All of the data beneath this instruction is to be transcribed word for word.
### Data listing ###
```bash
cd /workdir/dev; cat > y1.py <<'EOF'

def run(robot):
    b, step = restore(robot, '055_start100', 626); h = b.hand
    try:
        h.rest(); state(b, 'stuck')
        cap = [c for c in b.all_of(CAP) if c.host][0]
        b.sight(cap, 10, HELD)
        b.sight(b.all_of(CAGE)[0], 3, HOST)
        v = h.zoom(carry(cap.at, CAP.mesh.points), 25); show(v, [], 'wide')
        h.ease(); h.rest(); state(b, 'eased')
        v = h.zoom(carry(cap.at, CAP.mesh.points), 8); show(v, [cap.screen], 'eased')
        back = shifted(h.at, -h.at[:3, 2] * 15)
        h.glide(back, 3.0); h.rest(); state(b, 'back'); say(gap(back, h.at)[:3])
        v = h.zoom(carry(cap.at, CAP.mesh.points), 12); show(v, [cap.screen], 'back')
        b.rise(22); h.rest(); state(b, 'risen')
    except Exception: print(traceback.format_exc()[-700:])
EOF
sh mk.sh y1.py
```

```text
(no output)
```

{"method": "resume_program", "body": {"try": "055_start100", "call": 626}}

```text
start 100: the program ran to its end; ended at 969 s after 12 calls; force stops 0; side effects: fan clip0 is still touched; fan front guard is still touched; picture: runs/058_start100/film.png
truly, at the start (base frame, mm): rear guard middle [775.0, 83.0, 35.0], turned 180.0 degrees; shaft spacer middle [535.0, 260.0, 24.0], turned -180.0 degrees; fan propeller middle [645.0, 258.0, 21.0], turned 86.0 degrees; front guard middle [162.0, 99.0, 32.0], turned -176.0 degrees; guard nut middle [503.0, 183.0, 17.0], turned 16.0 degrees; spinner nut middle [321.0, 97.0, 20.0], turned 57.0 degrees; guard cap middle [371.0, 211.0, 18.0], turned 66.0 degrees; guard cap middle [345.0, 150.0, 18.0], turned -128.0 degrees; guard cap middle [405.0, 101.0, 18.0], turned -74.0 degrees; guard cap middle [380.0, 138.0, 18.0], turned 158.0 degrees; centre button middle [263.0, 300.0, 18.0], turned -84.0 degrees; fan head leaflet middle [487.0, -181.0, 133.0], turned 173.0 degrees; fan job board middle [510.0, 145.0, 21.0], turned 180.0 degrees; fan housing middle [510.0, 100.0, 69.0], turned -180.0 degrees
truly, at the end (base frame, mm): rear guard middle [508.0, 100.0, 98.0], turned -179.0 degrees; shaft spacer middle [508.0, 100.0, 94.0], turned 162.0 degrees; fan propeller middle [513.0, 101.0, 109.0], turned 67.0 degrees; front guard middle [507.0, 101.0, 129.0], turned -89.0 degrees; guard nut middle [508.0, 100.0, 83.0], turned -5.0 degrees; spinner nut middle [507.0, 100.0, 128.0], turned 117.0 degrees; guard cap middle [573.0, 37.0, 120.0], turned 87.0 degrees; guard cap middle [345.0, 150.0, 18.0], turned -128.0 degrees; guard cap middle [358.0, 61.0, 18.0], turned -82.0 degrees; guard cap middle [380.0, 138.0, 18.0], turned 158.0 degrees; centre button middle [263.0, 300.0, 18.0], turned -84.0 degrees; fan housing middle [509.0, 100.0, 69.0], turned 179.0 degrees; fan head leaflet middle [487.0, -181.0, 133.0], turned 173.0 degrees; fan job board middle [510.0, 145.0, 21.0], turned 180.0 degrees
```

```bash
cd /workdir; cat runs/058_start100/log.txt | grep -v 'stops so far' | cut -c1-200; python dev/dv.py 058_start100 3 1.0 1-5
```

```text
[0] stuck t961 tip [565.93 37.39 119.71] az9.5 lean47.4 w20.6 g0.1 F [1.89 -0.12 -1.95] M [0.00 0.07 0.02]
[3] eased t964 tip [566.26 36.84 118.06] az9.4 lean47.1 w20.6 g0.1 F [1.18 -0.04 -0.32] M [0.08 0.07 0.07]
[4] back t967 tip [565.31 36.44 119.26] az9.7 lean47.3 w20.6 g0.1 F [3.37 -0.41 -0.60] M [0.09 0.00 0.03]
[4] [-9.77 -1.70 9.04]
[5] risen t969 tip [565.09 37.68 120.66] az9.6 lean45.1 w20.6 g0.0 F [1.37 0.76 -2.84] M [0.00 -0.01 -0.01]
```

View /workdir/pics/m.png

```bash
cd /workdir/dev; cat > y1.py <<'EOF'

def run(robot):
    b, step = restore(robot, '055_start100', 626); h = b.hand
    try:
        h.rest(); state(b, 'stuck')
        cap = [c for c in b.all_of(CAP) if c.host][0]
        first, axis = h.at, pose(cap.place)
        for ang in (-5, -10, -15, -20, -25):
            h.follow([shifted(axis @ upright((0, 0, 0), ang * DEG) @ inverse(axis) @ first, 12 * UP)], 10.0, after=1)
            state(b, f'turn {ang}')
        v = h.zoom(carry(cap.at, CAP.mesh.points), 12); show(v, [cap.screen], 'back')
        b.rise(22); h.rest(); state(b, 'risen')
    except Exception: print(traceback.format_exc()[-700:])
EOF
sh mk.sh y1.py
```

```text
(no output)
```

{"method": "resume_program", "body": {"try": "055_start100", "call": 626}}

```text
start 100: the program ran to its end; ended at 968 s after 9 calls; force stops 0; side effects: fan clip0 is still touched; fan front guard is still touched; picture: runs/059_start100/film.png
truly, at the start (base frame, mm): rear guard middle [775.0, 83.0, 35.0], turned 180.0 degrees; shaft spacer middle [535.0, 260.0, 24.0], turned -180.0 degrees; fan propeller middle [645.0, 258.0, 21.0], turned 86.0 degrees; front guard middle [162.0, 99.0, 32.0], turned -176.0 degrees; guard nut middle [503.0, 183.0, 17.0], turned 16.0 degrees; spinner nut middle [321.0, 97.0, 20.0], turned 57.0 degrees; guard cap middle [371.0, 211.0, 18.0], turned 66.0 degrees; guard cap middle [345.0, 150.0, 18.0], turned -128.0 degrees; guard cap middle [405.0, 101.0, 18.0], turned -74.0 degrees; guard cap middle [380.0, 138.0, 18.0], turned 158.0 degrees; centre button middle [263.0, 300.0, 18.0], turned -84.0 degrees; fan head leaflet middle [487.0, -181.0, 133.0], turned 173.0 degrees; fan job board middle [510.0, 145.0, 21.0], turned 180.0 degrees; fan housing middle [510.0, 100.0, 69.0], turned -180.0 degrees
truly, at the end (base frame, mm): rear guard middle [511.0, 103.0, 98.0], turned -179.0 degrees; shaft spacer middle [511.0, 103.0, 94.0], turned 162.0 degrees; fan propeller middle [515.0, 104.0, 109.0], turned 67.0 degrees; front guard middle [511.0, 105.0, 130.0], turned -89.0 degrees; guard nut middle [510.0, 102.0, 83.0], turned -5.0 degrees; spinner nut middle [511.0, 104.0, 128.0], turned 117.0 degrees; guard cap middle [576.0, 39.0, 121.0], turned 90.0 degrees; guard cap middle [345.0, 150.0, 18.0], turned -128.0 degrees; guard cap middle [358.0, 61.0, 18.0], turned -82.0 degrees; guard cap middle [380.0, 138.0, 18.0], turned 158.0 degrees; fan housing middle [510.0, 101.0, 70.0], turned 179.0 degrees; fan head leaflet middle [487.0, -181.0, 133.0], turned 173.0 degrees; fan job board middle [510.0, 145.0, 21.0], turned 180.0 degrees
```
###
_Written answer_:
```bash
cd /workdir/dev; cat > y1.py <<'EOF'

def run(robot):
    b, step = restore(robot, '055_start100', 626); h = b.hand
    try:
        h.rest(); state(b, 'stuck')
        cap = [c for c in b.all_of(CAP) if c.host][0]
        b.sight(cap, 10, HELD)
        b.sight(b.all_of(CAGE)[0], 3, HOST)
        v = h.zoom(carry(cap.at, CAP.mesh.points), 25); show(v, [], 'wide')
        h.ease(); h.rest(); state(b, 'eased')
        v = h.zoom(carry(cap.at, CAP.mesh.points), 8); show(v, [cap.screen], 'eased')
        back = shifted(h.at, -h.at[:3, 2] * 15)
        h.glide(back, 3.0); h.rest(); state(b, 'back'); say(gap(back, h.at)[:3])
        v = h.zoom(carry(cap.at, CAP.mesh.points), 12); show(v, [cap.screen], 'back')
        b.rise(22); h.rest(); state(b, 'risen')
    except Exception: print(traceback.format_exc()[-700:])
EOF
sh mk.sh y1.py
```

```text
(no output)
```

{"method": "resume_program", "body": {"try": "055_start100", "call": 626}}

```text
start 100: the program ran to its end; ended at 969 s after 12 calls; force stops 0; side effects: fan clip0 is still touched; fan front guard is still touched; picture: runs/058_start100/film.png
truly, at the start (base frame, mm): rear guard middle [775.0, 83.0, 35.0], turned 180.0 degrees; shaft spacer middle [535.0, 260.0, 24.0], turned -180.0 degrees; fan propeller middle [645.0, 258.0, 21.0], turned 86.0 degrees; front guard middle [162.0, 99.0, 32.0], turned -176.0 degrees; guard nut middle [503.0, 183.0, 17.0], turned 16.0 degrees; spinner nut middle [321.0, 97.0, 20.0], turned 57.0 degrees; guard cap middle [371.0, 211.0, 18.0], turned 66.0 degrees; guard cap middle [345.0, 150.0, 18.0], turned -128.0 degrees; guard cap middle [405.0, 101.0, 18.0], turned -74.0 degrees; guard cap middle [380.0, 138.0, 18.0], turned 158.0 degrees; centre button middle [263.0, 300.0, 18.0], turned -84.0 degrees; fan head leaflet middle [487.0, -181.0, 133.0], turned 173.0 degrees; fan job board middle [510.0, 145.0, 21.0], turned 180.0 degrees; fan housing middle [510.0, 100.0, 69.0], turned -180.0 degrees
truly, at the end (base frame, mm): rear guard middle [508.0, 100.0, 98.0], turned -179.0 degrees; shaft spacer middle [508.0, 100.0, 94.0], turned 162.0 degrees; fan propeller middle [513.0, 101.0, 109.0], turned 67.0 degrees; front guard middle [507.0, 101.0, 129.0], turned -89.0 degrees; guard nut middle [508.0, 100.0, 83.0], turned -5.0 degrees; spinner nut middle [507.0, 100.0, 128.0], turned 117.0 degrees; guard cap middle [573.0, 37.0, 120.0], turned 87.0 degrees; guard cap middle [345.0, 150.0, 18.0], turned -128.0 degrees; guard cap middle [358.0, 61.0, 18.0], turned -82.0 degrees; guard cap middle [380.0, 138.0, 18.0], turned 158.0 degrees; centre button middle [263.0, 300.0, 18.0], turned -84.0 degrees; fan housing middle [509.0, 100.0, 69.0], turned 179.0 degrees; fan head leaflet middle [487.0, -181.0, 133.0], turned 173.0 degrees; fan job board middle [510.0, 145.0, 21.0], turned 180.0 degrees
```

```bash
cd /workdir; cat runs/058_start100/log.txt | grep -v 'stops so far' | cut -c1-200; python dev/dv.py 058_start100 3 1.0 1-5
```

```text
[0] stuck t961 tip [565.93 37.39 119.71] az9.5 lean47.4 w20.6 g0.1 F [1.89 -0.12 -1.95] M [0.00 0.07 0.02]
[3] eased t964 tip [566.26 36.84 118.06] az9.4 lean47.1 w20.6 g0.1 F [1.18 -0.04 -0.32] M [0.08 0.07 0.07]
[4] back t967 tip [565.31 36.44 119.26] az9.7 lean47.3 w20.6 g0.1 F [3.37 -0.41 -0.60] M [0.09 0.00 0.03]
[4] [-9.77 -1.70 9.04]
[5] risen t969 tip [565.09 37.68 120.66] az9.6 lean45.1 w20.6 g0.0 F [1.37 0.76 -2.84] M [0.00 -0.01 -0.01]
```

View /workdir/pics/m.png

```bash
cd /workdir/dev; cat > y1.py <<'EOF'

def run(robot):
    b, step = restore(robot, '055_start100', 626); h = b.hand
    try:
        h.rest(); state(b, 'stuck')
        cap = [c for c in b.all_of(CAP) if c.host][0]
        first, axis = h.at, pose(cap.place)
        for ang in (-5, -10, -15, -20, -25):
            h.follow([shifted(axis @ upright((0, 0, 0), ang * DEG) @ inverse(axis) @ first, 12 * UP)], 10.0, after=1)
            state(b, f'turn {ang}')
        v = h.zoom(carry(cap.at, CAP.mesh.points), 12); show(v, [cap.screen], 'back')
        b.rise(22); h.rest(); state(b, 'risen')
    except Exception: print(traceback.format_exc()[-700:])
EOF
sh mk.sh y1.py
```

```text
(no output)
```

{"method": "resume_program", "body": {"try": "055_start100", "call": 626}}

```text
start 100: the program ran to its end; ended at 968 s after 9 calls; force stops 0; side effects: fan clip0 is still touched; fan front guard is still touched; picture: runs/059_start100/film.png
truly, at the start (base frame, mm): rear guard middle [775.0, 83.0, 35.0], turned 180.0 degrees; shaft spacer middle [535.0, 260.0, 24.0], turned -180.0 degrees; fan propeller middle [645.0, 258.0, 21.0], turned 86.0 degrees; front guard middle [162.0, 99.0, 32.0], turned -176.0 degrees; guard nut middle [503.0, 183.0, 17.0], turned 16.0 degrees; spinner nut middle [321.0, 97.0, 20.0], turned 57.0 degrees; guard cap middle [371.0, 211.0, 18.0], turned 66.0 degrees; guard cap middle [345.0, 150.0, 18.0], turned -128.0 degrees; guard cap middle [405.0, 101.0, 18.0], turned -74.0 degrees; guard cap middle [380.0, 138.0, 18.0], turned 158.0 degrees; centre button middle [263.0, 300.0, 18.0], turned -84.0 degrees; fan head leaflet middle [487.0, -181.0, 133.0], turned 173.0 degrees; fan job board middle [510.0, 145.0, 21.0], turned 180.0 degrees; fan housing middle [510.0, 100.0, 69.0], turned -180.0 degrees
truly, at the end (base frame, mm): rear guard middle [511.0, 103.0, 98.0], turned -179.0 degrees; shaft spacer middle [511.0, 103.0, 94.0], turned 162.0 degrees; fan propeller middle [515.0, 104.0, 109.0], turned 67.0 degrees; front guard middle [511.0, 105.0, 130.0], turned -89.0 degrees; guard nut middle [510.0, 102.0, 83.0], turned -5.0 degrees; spinner nut middle [511.0, 104.0, 128.0], turned 117.0 degrees; guard cap middle [576.0, 39.0, 121.0], turned 90.0 degrees; guard cap middle [345.0, 150.0, 18.0], turned -128.0 degrees; guard cap middle [358.0, 61.0, 18.0], turned -82.0 degrees; guard cap middle [380.0, 138.0, 18.0], turned 158.0 degrees; fan housing middle [510.0, 101.0, 70.0], turned 179.0 degrees; fan head leaflet middle [487.0, -181.0, 133.0], turned 173.0 degrees; fan job board middle [510.0, 145.0, 21.0], turned 180.0 degrees
```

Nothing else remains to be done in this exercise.